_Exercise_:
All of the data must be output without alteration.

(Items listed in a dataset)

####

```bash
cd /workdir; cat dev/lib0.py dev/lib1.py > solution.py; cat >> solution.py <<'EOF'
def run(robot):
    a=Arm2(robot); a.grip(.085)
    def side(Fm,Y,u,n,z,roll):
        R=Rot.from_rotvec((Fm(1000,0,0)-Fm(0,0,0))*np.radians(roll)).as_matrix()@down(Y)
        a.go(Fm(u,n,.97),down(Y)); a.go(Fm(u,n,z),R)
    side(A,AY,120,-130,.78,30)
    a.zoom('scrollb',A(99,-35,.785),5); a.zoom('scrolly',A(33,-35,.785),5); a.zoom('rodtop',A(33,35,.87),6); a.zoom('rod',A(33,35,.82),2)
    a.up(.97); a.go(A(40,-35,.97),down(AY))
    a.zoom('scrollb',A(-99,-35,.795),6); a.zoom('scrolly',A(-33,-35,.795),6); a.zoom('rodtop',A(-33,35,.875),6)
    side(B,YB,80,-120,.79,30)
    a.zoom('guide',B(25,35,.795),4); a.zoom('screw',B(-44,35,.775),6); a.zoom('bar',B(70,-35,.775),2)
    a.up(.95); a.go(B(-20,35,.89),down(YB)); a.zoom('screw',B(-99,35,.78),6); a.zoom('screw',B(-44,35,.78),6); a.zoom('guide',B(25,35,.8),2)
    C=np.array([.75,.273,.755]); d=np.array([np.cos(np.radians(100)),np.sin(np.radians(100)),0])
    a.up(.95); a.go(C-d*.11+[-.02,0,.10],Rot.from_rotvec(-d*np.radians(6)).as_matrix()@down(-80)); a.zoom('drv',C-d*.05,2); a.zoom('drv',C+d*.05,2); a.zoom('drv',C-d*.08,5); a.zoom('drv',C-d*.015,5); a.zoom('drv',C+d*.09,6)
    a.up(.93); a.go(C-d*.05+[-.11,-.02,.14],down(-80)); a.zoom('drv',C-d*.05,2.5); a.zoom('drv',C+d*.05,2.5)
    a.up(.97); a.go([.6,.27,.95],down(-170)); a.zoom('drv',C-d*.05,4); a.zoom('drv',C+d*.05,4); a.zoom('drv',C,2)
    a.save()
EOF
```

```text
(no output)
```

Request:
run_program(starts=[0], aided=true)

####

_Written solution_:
```bash
cd /workdir; cat dev/lib0.py dev/lib1.py > solution.py; cat >> solution.py <<'EOF'
def run(robot):
    a=Arm2(robot); a.grip(.085)
    def side(Fm,Y,u,n,z,roll):
        R=Rot.from_rotvec((Fm(1000,0,0)-Fm(0,0,0))*np.radians(roll)).as_matrix()@down(Y)
        a.go(Fm(u,n,.97),down(Y)); a.go(Fm(u,n,z),R)
    side(A,AY,120,-130,.78,30)
    a.zoom('scrollb',A(99,-35,.785),5); a.zoom('scrolly',A(33,-35,.785),5); a.zoom('rodtop',A(33,35,.87),6); a.zoom('rod',A(33,35,.82),2)
    a.up(.97); a.go(A(40,-35,.97),down(AY))
    a.zoom('scrollb',A(-99,-35,.795),6); a.zoom('scrolly',A(-33,-35,.795),6); a.zoom('rodtop',A(-33,35,.875),6)
    side(B,YB,80,-120,.79,30)
    a.zoom('guide',B(25,35,.795),4); a.zoom('screw',B(-44,35,.775),6); a.zoom('bar',B(70,-35,.775),2)
    a.up(.95); a.go(B(-20,35,.89),down(YB)); a.zoom('screw',B(-99,35,.78),6); a.zoom('screw',B(-44,35,.78),6); a.zoom('guide',B(25,35,.8),2)
    C=np.array([.75,.273,.755]); d=np.array([np.cos(np.radians(100)),np.sin(np.radians(100)),0])
    a.up(.95); a.go(C-d*.11+[-.02,0,.10],Rot.from_rotvec(-d*np.radians(6)).as_matrix()@down(-80)); a.zoom('drv',C-d*.05,2); a.zoom('drv',C+d*.05,2); a.zoom('drv',C-d*.08,5); a.zoom('drv',C-d*.015,5); a.zoom('drv',C+d*.09,6)
    a.up(.93); a.go(C-d*.05+[-.11,-.02,.14],down(-80)); a.zoom('drv',C-d*.05,2.5); a.zoom('drv',C+d*.05,2.5)
    a.up(.97); a.go([.6,.27,.95],down(-170)); a.zoom('drv',C-d*.05,4); a.zoom('drv',C+d*.05,4); a.zoom('drv',C,2)
    a.save()
EOF
```

```text
(no output)
```

Request:
run_program(starts=[0], aided=true)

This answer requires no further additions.